Allocution devant la Conférence Riley

Le 21 février 2000
Ottawa, Ontario

Bruce Phillips
Commissaire à la protection de la vie privée du Canada
(Le texte prononcé fait foi)


Bonjour à tous.

Vous avez mentionné que j'occupe ce poste depuis un bon moment. En regardant autour de moi ce matin, je me suis rendu compte que la première fois que je suis intervenu publiquement sur ce sujet, c'était à ce même hôtel lors d'une conférence organisée par celui-là même qui a organisé cette conférence, Tom Riley. Ce qui ne nous rajeunit pas, lui et moi.

Je me sens un peu comme un instituteur qui accueille sa nouvelle classe, car je vois plein de nouveaux visages. J'imagine que bon nombre d'entre vous qui évoluent au sein du gouvernement fédéral à un titre ou à un autre ne s'occupaient même pas de cette question lorsque j'en ai pris connaissance moi-même.

Ce mois-ci marque le dixième anniversaire de mon arrivée au Commissariat à la protection de la vie privée. J'ai été commissaire adjoint pendant un an avant d'exercer mes fonctions actuelles. C'est intéressant de voir tout le chemin parcouru depuis lors mais on verra plus loin tout le chemin qu'il reste à parcourir. Il y a dix ans, des mots qui sont devenus d'usage courant maintenant ne figuraient même pas au dictionnaire. C'est le cas de courriel, moteur de recherche, portail, pour ne nommer que ceux-là.

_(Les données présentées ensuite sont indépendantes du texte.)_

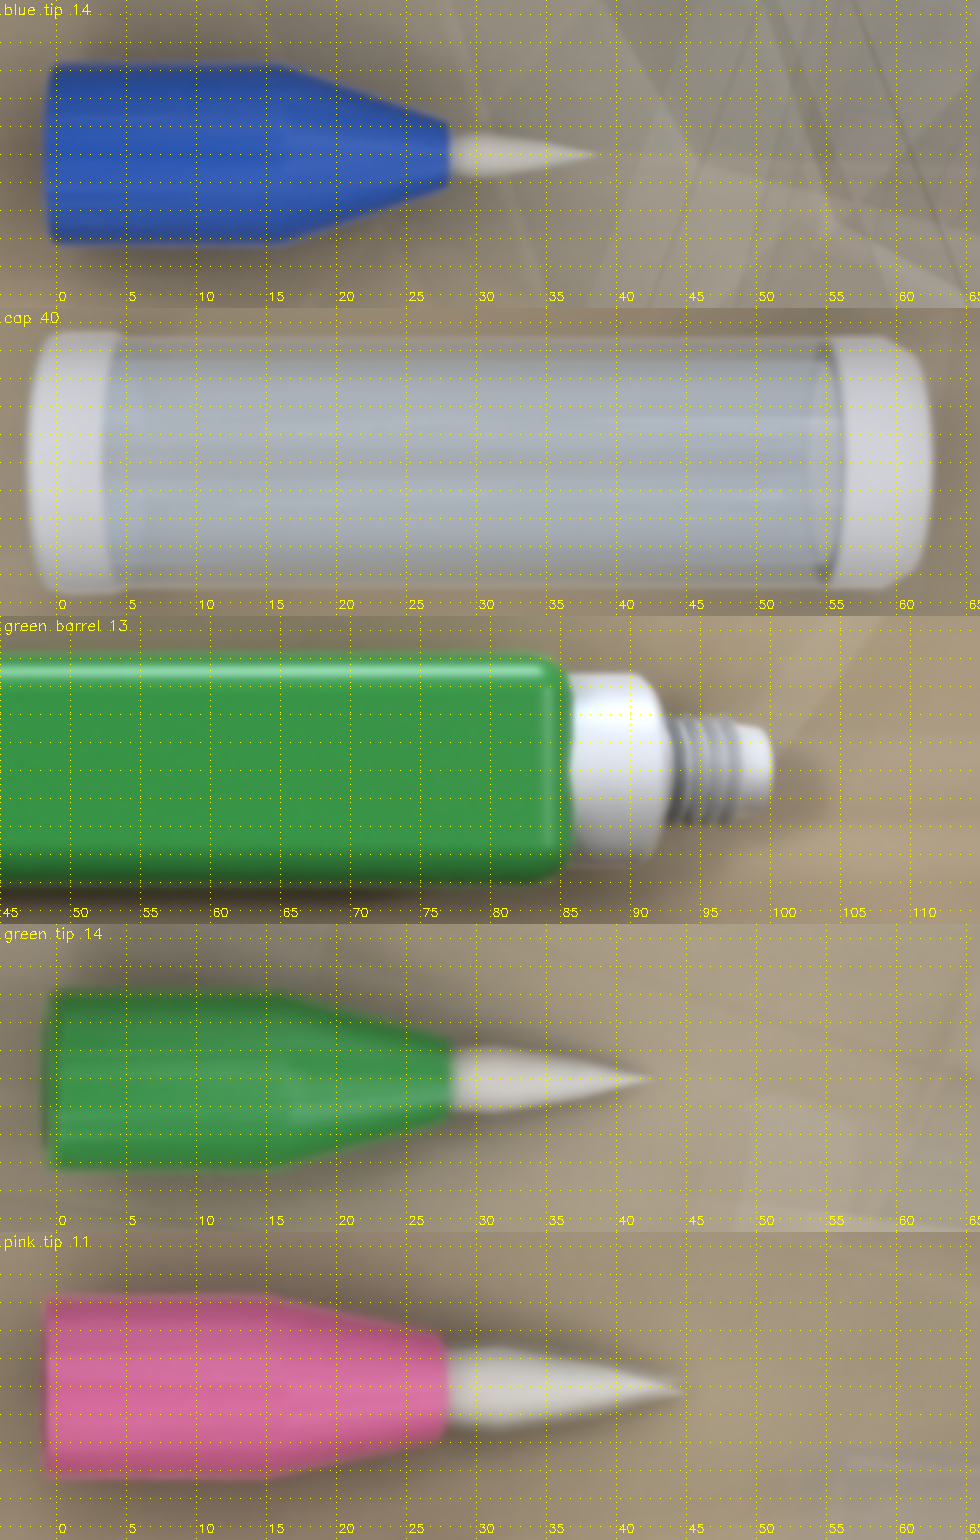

En l'espace d'une petite décennie, nous avons vécu une véritable révolution technologique et sociale. Ainsi, les choses que j'évoquais au début de mon mandat et que d'aucuns qualifiaient d'extrêmes, radicales, impraticables et improbables se sont toutes avérées. Et la chose sur laquelle j'ai insisté avec le plus de ferveur au cours de ces années pour que nous puissions relever les défis de la révolution que nous traversons s'est elle aussi avérée.

Nous sommes réunis ici pour nous pencher sur la thématique du commerce électronique dans le contexte du projet de loi C-6 et dans un contexte plus global. C'est d'ailleurs dans ce contexte élargi que nous devrions, selon moi, orienter notre réflexion, du moins au début.

J'ai dit à plusieurs reprises - et je le répète pour le bénéfice de nos nouveaux auditeurs - qu'il importe de réfléchir, même brièvement, sur les enjeux du commerce électronique et de nous demander pourquoi ils sont extrêmement importants, voire indispensables, non seulement pour faciliter la gestion et le développement du commerce mais aussi pour garantir le maintien d'une société civilisée au Canada et ailleurs dans le monde.

Aussi, j'aimerais prendre quelques secondes pour vous donner ma définition de la protection de la vie privée. Elle est et demeure la même depuis les tous débuts : pour moi, c'est une sorte de baromètre qui mesure le degré de respect que nous, en personnes libres et autonomes, portons à nos semblables. Si vous trouvez ma définition trop radicale, je vous inviterais à vous demander dans quel genre de société on vivrait si on n'avait pas le droit d'exercer un certain contrôle sur l'information qui nous concerne : sur la manière dont les données sont recueillies, utilisées et communiquées par nos concitoyens.

Nous avons eu suffisamment d'expérience durant le siècle le plus tumultueux que l'humanité ait connu, où le droit le plus fondamental, soit celui de contrôler sa vie, a été bafoué sur la plus grande partie de la terre, avec les conséquences les plus tragiques qu'on puisse imaginer.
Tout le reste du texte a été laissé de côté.